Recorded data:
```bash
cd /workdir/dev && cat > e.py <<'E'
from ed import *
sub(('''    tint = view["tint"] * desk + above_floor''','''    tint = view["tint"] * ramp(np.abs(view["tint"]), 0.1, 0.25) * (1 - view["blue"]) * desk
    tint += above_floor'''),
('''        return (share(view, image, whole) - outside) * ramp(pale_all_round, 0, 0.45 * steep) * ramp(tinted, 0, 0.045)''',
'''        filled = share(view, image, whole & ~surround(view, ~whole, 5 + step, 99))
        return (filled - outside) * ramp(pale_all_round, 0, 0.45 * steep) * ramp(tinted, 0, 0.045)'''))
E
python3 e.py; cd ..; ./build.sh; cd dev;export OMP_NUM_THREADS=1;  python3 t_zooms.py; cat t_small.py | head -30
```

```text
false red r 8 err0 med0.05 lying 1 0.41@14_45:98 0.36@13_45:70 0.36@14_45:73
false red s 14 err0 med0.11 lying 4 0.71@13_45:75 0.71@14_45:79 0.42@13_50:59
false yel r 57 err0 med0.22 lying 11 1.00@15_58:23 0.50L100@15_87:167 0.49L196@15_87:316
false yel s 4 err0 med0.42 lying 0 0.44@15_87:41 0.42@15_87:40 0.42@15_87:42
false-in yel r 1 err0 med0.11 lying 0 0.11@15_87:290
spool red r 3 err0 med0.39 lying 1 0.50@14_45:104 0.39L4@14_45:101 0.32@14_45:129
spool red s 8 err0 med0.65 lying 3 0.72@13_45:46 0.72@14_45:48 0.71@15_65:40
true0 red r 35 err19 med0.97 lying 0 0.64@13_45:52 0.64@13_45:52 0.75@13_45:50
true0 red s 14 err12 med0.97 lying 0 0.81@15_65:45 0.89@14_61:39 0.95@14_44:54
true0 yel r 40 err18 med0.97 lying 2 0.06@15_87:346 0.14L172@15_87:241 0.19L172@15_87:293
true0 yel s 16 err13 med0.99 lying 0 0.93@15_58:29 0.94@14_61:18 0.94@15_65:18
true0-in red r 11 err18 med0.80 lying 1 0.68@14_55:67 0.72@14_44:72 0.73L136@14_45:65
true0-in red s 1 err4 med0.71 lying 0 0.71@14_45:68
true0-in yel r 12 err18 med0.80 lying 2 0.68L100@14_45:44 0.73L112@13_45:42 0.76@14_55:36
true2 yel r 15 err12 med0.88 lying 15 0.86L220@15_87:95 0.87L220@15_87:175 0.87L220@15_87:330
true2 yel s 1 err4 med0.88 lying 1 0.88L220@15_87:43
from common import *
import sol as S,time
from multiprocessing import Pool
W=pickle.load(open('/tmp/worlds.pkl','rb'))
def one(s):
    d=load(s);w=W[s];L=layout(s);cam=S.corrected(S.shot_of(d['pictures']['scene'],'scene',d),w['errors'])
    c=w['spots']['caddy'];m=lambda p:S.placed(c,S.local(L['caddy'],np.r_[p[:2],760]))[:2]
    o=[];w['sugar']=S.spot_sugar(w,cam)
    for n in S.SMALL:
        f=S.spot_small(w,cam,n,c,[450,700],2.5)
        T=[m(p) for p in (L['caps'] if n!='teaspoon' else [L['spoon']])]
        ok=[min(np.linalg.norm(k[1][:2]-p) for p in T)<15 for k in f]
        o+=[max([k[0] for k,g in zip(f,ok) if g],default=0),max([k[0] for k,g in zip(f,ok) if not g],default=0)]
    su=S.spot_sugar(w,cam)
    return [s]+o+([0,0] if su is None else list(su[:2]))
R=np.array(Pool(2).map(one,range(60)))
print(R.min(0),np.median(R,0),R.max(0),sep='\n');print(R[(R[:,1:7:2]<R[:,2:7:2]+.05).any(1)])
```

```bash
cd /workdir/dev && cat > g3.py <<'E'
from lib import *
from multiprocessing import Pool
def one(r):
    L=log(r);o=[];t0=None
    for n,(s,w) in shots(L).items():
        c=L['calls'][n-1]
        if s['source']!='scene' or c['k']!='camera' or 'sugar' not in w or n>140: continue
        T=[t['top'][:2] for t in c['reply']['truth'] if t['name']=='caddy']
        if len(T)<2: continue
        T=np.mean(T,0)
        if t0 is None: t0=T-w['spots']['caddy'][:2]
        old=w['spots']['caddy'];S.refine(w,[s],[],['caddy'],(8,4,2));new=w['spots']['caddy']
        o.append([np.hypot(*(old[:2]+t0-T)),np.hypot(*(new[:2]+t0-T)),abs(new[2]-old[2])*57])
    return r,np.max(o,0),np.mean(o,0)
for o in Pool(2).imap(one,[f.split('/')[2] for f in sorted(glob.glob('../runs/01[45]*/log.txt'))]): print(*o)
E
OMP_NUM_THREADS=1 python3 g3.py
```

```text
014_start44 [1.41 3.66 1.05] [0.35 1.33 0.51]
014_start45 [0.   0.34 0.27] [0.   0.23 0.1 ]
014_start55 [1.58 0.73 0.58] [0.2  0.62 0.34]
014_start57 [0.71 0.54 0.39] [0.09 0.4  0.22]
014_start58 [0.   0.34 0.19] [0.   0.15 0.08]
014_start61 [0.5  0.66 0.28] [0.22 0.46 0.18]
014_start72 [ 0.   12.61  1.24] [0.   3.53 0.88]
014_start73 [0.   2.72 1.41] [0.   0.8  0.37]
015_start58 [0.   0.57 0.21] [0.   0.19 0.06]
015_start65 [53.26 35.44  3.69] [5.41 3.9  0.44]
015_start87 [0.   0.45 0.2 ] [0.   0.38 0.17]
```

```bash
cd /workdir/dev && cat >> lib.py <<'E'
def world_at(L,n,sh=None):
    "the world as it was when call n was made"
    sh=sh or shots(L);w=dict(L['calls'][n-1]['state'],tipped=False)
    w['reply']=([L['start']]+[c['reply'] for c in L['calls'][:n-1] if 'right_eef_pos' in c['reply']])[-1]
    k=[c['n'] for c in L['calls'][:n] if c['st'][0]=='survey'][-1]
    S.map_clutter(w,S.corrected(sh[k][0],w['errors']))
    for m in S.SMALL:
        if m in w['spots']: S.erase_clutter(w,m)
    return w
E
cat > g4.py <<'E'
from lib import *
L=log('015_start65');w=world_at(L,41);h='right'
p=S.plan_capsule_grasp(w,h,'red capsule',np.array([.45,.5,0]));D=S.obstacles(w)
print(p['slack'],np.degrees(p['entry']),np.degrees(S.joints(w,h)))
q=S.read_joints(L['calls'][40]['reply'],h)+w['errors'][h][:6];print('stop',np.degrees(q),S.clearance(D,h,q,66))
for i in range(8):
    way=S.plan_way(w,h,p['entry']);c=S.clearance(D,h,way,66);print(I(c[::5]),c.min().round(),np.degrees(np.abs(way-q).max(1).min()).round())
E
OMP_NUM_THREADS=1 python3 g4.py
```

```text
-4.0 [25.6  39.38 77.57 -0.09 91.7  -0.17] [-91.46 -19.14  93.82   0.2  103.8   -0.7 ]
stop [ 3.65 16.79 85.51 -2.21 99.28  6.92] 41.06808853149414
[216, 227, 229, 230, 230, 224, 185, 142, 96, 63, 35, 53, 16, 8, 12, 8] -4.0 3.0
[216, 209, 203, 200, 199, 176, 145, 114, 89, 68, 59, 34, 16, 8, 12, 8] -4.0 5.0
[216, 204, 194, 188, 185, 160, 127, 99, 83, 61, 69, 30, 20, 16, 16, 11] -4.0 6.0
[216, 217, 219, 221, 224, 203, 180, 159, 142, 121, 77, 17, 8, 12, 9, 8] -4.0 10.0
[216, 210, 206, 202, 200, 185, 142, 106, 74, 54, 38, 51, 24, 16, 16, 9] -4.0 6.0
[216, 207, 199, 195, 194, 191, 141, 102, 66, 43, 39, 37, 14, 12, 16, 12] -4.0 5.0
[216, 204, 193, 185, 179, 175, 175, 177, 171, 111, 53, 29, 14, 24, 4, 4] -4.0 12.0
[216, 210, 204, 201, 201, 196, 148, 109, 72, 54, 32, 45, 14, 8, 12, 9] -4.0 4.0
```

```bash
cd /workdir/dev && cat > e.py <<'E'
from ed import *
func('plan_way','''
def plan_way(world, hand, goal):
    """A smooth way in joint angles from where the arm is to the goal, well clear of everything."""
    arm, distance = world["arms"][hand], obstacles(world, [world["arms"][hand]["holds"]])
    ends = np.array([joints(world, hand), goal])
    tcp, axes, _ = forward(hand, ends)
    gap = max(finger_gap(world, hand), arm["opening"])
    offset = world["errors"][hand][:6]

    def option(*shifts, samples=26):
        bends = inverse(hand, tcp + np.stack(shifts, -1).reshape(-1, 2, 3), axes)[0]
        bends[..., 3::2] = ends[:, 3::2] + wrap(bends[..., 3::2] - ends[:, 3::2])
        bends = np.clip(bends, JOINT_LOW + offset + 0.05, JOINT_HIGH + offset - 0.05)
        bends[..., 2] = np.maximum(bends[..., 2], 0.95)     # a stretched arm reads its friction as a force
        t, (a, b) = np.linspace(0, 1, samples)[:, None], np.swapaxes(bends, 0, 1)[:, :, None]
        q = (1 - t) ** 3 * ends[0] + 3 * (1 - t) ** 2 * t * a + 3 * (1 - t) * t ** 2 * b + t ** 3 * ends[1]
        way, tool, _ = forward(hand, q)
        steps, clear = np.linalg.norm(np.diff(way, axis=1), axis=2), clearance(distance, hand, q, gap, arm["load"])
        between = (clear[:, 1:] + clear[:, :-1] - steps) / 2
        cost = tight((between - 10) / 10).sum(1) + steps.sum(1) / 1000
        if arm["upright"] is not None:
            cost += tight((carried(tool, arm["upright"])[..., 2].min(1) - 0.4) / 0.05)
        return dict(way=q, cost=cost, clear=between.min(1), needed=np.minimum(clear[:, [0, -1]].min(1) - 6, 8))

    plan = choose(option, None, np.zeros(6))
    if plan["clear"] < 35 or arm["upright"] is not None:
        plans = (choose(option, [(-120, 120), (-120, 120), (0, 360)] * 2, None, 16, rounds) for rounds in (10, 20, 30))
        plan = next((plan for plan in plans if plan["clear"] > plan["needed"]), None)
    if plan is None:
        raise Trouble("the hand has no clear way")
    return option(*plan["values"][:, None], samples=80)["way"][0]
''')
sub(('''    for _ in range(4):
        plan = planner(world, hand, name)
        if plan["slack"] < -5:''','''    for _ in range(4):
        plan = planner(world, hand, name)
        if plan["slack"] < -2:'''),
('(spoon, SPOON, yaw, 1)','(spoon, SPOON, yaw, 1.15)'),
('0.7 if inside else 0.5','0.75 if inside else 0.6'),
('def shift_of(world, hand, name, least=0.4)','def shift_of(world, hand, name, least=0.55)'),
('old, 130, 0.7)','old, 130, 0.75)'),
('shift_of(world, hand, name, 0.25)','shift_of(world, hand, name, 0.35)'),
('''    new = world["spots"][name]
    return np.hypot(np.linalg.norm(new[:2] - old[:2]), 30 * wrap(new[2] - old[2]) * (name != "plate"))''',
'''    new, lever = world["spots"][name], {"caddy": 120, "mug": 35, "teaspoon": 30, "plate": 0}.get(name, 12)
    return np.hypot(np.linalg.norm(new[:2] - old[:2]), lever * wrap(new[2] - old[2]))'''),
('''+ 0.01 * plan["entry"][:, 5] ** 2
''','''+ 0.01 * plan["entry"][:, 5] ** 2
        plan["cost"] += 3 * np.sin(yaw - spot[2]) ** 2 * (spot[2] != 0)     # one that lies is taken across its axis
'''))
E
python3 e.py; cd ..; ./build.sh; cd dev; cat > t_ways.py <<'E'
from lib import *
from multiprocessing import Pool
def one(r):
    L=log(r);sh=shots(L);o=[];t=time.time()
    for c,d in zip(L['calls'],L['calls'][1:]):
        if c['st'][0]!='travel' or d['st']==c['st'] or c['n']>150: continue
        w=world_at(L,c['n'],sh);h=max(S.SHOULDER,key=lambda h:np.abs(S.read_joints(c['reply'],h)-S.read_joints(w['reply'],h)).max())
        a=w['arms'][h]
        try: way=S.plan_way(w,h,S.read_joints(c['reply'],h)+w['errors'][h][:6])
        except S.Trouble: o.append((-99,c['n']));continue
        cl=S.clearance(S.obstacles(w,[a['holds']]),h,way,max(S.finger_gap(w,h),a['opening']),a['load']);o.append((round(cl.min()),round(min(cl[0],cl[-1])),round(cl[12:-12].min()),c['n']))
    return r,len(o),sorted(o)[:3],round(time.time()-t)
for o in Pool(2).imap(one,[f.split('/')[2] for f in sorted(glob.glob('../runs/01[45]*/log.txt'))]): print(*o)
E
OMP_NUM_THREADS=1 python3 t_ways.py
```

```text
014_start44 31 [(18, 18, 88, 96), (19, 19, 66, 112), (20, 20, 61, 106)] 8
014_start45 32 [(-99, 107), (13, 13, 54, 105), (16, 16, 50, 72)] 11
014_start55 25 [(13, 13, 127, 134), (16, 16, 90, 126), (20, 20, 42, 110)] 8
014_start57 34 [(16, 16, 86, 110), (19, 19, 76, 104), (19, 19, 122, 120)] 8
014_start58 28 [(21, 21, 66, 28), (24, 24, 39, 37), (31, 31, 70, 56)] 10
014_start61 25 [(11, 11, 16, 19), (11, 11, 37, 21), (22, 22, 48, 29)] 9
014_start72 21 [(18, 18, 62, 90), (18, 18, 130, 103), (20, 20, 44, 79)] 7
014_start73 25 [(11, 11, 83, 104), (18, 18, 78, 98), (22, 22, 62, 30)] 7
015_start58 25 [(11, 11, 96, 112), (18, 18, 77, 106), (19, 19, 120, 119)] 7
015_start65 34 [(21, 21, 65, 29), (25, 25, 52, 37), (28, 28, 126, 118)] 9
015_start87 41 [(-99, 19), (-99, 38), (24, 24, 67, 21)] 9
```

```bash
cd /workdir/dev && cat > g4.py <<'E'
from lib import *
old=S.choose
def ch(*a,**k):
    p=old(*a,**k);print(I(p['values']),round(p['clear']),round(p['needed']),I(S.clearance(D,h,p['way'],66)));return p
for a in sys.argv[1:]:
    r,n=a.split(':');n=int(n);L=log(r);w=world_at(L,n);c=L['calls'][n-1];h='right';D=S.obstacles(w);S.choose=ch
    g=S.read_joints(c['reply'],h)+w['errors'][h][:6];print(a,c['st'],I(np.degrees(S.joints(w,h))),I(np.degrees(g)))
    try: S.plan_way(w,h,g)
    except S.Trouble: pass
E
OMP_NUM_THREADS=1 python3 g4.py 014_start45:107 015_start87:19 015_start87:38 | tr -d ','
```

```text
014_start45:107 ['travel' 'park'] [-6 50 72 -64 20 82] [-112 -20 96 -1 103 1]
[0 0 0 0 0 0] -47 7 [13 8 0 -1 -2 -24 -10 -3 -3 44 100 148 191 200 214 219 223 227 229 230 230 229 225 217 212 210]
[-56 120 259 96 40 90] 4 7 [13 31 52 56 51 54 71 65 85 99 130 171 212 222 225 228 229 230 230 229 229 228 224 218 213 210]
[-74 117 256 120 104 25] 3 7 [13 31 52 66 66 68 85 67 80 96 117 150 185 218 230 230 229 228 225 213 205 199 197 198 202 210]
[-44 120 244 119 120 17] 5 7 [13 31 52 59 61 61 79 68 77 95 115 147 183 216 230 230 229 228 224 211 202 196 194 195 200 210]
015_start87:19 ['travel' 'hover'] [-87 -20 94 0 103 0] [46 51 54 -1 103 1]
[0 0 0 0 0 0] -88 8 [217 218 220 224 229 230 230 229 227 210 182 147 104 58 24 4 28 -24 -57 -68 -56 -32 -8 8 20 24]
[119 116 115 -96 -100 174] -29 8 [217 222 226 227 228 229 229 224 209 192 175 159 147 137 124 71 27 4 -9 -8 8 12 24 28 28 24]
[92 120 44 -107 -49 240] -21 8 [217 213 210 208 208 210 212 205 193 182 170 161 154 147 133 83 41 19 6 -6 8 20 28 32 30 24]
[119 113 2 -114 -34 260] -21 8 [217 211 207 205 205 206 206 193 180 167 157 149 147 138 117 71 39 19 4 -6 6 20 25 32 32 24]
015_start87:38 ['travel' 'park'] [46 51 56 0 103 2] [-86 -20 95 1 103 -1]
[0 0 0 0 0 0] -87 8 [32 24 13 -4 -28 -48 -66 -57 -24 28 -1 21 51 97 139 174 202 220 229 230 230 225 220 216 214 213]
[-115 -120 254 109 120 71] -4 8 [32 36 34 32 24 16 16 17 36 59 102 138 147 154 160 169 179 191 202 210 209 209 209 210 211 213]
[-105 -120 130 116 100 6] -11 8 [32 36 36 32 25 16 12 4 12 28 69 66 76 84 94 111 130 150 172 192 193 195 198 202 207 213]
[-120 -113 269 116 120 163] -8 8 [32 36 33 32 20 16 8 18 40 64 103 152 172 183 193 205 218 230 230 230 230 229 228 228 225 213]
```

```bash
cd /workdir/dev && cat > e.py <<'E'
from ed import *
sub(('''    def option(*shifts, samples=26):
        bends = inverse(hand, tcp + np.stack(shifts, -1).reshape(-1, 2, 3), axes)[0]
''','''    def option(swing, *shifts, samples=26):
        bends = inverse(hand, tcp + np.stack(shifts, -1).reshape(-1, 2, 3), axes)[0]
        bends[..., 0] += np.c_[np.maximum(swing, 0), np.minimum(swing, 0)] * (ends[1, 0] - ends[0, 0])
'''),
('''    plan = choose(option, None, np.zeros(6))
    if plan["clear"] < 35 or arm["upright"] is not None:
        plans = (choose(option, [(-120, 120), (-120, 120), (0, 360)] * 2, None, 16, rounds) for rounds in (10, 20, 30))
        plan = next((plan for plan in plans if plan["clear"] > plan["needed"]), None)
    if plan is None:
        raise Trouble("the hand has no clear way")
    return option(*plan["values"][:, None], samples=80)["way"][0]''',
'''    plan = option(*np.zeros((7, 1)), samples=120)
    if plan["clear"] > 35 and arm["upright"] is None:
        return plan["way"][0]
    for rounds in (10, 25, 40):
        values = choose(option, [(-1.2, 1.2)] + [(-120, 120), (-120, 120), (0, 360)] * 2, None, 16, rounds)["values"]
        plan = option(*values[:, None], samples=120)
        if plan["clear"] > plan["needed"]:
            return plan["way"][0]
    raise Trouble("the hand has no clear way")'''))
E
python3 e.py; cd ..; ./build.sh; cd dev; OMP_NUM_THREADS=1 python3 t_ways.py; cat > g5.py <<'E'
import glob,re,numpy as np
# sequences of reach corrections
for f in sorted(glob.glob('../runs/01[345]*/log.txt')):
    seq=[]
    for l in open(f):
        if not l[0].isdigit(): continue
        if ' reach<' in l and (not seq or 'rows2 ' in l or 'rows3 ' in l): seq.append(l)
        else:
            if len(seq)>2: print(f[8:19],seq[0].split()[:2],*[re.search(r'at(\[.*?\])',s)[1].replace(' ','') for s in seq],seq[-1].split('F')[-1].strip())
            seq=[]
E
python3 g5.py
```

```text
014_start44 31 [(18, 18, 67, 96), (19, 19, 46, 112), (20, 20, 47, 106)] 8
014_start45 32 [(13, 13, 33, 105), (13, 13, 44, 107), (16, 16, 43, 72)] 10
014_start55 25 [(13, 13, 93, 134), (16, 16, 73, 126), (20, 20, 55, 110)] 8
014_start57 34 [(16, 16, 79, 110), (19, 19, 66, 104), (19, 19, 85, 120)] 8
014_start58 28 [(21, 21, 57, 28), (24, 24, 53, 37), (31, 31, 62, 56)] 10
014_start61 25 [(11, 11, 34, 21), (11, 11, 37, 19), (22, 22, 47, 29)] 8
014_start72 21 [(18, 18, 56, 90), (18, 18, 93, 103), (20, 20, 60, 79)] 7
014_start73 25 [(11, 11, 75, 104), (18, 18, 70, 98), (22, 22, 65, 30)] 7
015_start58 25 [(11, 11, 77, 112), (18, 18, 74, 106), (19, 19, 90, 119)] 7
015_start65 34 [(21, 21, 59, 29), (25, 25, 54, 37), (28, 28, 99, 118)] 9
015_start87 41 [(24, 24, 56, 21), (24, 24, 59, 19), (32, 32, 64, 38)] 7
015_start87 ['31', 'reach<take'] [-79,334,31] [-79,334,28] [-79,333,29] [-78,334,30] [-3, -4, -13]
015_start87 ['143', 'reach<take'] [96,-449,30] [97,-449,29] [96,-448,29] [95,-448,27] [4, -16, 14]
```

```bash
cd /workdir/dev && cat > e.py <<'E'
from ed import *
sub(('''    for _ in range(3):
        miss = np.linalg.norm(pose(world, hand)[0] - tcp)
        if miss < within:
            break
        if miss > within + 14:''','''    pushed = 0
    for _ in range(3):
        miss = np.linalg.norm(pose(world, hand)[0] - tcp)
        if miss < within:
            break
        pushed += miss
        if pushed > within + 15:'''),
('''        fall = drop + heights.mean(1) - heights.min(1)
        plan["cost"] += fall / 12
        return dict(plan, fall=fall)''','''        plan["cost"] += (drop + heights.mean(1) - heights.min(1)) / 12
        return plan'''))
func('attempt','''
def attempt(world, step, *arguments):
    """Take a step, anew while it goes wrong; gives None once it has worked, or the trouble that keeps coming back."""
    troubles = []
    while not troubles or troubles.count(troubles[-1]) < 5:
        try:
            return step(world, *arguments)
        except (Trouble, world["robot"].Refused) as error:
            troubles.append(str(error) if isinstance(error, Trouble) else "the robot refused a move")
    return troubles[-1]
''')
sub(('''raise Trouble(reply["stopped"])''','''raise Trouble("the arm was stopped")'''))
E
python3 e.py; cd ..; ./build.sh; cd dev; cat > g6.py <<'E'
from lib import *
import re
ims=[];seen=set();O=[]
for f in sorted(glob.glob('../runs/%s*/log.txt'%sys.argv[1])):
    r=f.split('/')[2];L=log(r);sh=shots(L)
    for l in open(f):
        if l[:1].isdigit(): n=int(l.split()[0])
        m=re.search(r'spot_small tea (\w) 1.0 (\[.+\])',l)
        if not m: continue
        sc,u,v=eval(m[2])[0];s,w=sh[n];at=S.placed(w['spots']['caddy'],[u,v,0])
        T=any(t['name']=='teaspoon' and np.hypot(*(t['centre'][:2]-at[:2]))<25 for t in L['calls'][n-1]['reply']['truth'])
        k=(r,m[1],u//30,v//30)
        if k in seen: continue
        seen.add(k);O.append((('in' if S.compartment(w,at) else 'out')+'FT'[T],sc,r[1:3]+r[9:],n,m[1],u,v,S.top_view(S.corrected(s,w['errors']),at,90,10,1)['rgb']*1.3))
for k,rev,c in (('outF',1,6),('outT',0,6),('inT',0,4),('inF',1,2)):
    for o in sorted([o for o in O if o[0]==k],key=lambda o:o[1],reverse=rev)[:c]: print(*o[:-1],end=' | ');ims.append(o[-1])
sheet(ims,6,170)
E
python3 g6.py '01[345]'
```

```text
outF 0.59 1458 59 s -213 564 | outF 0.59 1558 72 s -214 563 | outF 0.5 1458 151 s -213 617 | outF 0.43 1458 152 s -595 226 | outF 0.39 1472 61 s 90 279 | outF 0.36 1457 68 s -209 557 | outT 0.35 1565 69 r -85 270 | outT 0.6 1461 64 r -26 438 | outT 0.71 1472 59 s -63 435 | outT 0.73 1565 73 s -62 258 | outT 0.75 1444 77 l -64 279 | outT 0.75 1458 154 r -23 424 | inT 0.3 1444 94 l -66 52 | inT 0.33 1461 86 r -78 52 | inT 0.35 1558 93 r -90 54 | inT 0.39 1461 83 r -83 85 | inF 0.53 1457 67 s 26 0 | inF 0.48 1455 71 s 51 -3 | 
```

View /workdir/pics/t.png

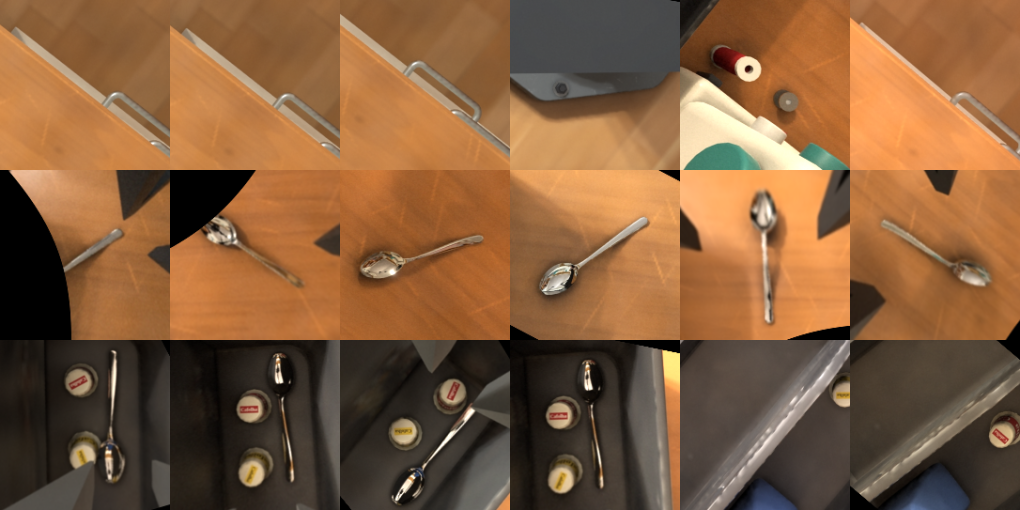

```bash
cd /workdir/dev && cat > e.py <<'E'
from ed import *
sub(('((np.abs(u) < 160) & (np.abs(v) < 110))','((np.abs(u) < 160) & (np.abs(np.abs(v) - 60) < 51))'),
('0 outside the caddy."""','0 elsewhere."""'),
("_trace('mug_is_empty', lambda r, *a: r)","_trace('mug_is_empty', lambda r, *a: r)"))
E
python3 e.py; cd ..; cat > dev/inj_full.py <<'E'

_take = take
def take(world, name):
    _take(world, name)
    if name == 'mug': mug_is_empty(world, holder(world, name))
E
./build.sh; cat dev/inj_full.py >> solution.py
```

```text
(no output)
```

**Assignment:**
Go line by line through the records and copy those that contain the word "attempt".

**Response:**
func('attempt','''
def attempt(world, step, *arguments):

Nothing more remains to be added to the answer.